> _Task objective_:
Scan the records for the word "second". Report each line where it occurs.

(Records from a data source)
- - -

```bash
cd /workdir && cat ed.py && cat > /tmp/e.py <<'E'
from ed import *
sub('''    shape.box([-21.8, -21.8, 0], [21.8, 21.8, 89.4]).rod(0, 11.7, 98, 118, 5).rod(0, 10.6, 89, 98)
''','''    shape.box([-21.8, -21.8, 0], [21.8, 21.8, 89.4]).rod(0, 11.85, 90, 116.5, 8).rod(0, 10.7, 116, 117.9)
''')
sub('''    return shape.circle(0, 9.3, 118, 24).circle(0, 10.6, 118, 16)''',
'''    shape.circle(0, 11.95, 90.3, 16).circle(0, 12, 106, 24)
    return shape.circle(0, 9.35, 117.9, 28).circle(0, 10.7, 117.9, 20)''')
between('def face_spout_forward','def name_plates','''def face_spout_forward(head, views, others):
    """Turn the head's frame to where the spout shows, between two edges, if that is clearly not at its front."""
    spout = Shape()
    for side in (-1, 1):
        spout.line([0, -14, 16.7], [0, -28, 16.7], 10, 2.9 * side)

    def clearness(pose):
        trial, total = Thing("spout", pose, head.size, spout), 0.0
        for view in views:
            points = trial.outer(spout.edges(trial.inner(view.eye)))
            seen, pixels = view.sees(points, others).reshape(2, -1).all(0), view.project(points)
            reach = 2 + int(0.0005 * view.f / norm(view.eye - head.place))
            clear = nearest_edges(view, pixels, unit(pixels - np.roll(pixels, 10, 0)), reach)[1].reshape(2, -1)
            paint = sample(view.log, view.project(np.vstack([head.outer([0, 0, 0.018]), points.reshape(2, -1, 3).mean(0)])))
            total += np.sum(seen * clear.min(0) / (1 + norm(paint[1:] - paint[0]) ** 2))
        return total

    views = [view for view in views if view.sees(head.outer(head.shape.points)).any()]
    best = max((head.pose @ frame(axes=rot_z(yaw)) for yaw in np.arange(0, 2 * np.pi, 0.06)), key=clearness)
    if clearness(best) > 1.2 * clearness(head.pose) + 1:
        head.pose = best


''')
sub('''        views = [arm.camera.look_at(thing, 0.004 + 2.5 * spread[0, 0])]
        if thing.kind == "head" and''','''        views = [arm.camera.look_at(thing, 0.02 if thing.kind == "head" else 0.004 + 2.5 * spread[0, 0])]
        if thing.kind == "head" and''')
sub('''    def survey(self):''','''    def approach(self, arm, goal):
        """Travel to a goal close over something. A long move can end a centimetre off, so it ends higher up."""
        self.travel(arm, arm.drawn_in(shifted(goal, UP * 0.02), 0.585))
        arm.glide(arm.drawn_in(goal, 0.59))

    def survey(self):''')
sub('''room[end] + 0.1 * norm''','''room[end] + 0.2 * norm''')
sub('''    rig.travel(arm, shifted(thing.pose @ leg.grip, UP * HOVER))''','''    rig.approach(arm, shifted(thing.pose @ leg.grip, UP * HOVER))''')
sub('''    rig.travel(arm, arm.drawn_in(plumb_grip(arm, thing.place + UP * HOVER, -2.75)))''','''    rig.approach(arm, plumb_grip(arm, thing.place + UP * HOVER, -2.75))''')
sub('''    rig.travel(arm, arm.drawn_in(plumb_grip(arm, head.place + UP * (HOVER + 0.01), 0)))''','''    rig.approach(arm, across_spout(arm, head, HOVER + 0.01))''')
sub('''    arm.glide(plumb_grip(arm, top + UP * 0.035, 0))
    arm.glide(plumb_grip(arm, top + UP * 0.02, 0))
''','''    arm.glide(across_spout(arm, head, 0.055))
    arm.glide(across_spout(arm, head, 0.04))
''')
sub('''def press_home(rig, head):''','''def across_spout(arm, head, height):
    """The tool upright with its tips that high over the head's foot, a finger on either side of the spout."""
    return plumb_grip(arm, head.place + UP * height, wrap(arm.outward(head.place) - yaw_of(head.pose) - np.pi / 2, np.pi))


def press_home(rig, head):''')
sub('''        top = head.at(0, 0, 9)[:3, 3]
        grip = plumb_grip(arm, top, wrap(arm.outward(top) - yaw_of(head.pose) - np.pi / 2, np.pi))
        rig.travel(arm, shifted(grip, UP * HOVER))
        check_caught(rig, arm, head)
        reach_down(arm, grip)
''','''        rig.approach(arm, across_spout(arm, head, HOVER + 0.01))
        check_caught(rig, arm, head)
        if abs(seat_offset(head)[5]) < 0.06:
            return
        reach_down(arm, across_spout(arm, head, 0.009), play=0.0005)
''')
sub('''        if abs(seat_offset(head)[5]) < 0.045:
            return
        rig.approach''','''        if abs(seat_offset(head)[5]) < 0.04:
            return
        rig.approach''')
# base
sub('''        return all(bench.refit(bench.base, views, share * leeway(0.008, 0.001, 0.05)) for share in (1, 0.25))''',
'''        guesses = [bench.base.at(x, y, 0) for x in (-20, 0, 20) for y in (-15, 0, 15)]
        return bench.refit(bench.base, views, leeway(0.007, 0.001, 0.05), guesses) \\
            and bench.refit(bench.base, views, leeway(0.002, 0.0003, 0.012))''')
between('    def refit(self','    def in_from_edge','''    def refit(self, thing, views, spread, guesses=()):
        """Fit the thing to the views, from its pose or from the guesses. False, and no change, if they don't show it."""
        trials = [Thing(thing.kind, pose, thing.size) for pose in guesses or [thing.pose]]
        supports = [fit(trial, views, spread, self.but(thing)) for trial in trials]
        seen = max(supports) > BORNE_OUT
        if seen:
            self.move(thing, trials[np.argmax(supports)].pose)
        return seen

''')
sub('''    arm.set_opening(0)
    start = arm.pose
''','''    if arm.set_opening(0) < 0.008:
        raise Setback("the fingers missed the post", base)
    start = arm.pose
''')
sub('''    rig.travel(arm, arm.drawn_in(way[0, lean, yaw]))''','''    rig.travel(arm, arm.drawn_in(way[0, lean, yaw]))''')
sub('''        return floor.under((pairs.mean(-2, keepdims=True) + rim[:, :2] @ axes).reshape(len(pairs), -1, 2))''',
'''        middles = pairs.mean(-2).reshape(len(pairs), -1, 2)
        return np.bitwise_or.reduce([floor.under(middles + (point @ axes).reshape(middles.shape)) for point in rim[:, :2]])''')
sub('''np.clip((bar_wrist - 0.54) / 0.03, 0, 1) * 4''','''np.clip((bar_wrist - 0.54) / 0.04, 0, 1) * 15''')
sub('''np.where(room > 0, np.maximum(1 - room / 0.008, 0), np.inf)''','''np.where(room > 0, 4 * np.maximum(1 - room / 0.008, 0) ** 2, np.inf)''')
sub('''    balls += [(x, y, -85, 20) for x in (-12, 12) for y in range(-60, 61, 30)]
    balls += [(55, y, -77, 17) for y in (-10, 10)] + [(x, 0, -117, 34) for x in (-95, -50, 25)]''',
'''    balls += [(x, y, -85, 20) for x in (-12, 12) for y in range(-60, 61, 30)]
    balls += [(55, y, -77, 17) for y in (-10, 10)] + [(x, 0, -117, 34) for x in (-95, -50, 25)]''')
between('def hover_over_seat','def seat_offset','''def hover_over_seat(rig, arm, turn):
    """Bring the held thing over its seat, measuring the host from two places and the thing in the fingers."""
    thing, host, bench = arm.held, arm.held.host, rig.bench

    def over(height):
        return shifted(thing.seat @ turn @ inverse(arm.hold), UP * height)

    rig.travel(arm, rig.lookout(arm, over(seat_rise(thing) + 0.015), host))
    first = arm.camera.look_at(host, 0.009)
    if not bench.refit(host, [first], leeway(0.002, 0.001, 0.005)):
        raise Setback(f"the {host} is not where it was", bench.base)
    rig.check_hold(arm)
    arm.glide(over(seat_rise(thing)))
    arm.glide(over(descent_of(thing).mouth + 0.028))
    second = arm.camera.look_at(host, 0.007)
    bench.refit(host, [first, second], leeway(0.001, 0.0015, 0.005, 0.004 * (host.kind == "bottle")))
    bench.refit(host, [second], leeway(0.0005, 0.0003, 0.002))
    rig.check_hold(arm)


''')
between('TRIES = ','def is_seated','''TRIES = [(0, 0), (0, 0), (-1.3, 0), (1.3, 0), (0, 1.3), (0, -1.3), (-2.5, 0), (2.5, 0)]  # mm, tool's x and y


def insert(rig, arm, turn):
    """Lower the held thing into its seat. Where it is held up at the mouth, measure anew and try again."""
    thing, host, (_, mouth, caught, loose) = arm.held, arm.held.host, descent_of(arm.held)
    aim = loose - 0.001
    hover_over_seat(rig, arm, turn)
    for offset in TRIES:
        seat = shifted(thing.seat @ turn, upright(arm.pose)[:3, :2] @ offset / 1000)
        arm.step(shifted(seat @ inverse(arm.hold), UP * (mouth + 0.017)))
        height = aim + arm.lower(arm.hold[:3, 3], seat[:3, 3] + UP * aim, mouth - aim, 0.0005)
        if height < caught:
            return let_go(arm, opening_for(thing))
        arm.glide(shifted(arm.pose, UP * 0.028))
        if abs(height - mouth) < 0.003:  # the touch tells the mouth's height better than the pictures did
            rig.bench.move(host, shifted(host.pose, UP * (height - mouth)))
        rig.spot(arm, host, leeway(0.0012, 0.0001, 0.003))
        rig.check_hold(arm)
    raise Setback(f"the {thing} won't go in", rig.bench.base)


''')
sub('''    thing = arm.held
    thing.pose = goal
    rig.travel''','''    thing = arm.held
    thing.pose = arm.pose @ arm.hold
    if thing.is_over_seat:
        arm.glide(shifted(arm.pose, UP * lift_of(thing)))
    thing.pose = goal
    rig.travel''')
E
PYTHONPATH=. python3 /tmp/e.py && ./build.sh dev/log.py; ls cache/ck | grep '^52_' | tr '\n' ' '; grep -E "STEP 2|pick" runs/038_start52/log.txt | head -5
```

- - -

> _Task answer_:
    second = arm.camera.look_at(host, 0.007)
    bench.refit(host, [first, second], leeway(0.001, 0.0015, 0.005, 0.004 * (host.kind == "bottle")))
    bench.refit(host, [second], leeway(0.0005, 0.0003, 0.002))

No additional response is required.